We are afraid. When we see the email heading, the name of someone we have loved, we are afraid to open the link. We hope, in fact, that it is a scam, a mean trick that will destroy our hard drive, blow up our own email accounts, even dissolve the just-finished book. In that moment it is a bargain we would make.
We are afraid that he might be gone already, or that he may be going soon, when we didn’t even know anything was wrong. We are afraid that we did not tell him how much we thought of him, sorry that we didn’t stay in touch better, sad that we were so constrained by the complicated connections and disconnections between us. We are afraid that we have acted too much out of fear and not enough out of love.
Their daughter and our son were married just before 9/11. My husband and I, and our new daughter-in-law’s parents, then became machatunim, a Hebrew/Yiddish word for that describes this unique relationship. There is no English equivalent.
When our children divorced after two sons, many tears and not quite a decade, it was a time of suffering for all of us.
We are afraid to ask if we are still machatunim.
We are afraid to hope, when we learn it is not a death sentence, not necessarily, not yet. Maybe he can beat it, maybe he will. He is researching the disease, they are going to Sloan-Kettering, he will have the treatments, he feels a bit better now. It is very survivable. We are afraid to think about the fact that when he does have the treatments he will not feel better. We are sorry to think of his pain, and now we think of her fear. We wish there were a way to reach out to her, too, across the complicated history of the last decade.
We are afraid it might not be possible.

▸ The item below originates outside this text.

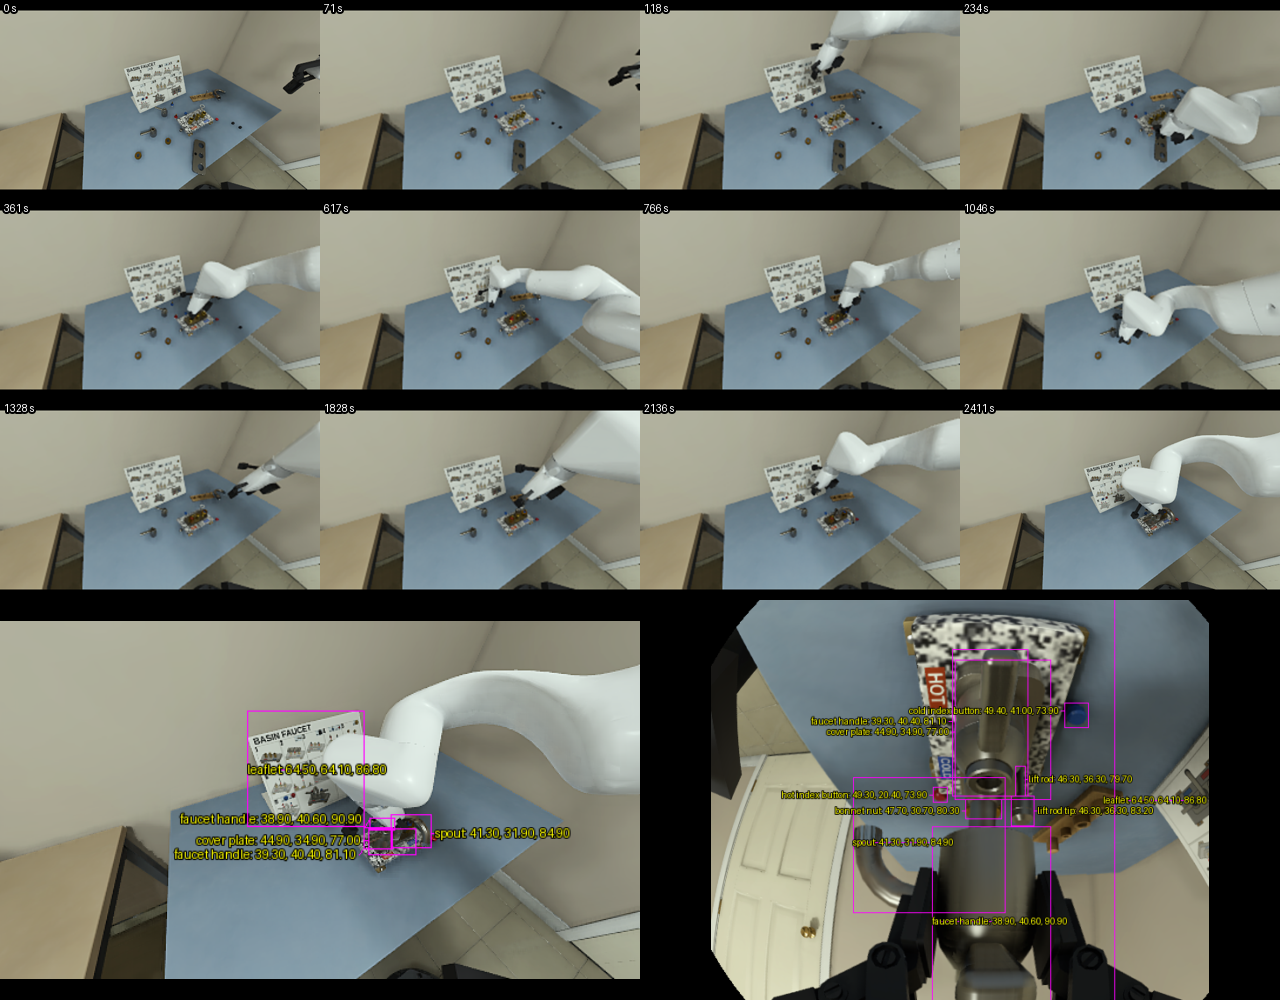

It was our son who left their daughter, and for a long time we were afraid that they hated the young man we love so. We are afraid that there may have been too much damage to repair.
We are afraid that the grandsons we share may lose their other grandfather, their younger grandfather. We are afraid that they will not have the chance to follow him again to the woods, once more to the lake, help paddle the canoe, climb another Adirondack peak. They are not grown, they are not done with him. Not done helping him with his bees, not done with the Cub Scouts and the Eagle Scouts and the annual cardboard boat race.
We are afraid when we realize that we ourselves are not done with him. We are afraid that we took for granted his good humor, his resilience, his willingness to forgive. Once his daughter and the boys were settled again, once the years did their healing work, he didn’t hold it against us. He was glad to be friends whenever we had a chance to meet, and we were grateful each time.
We are afraid that we may be letting go of him too soon, afraid that if we do not ignore the worst possibility, ward it off with enough determination, we might somehow invite it.
We are afraid that we did not deserve him. We are afraid that if we do not lose him now after all that we will go back to other things. We are afraid that we will again forget to think of him, that we may forget the gratitude that our fear brings now.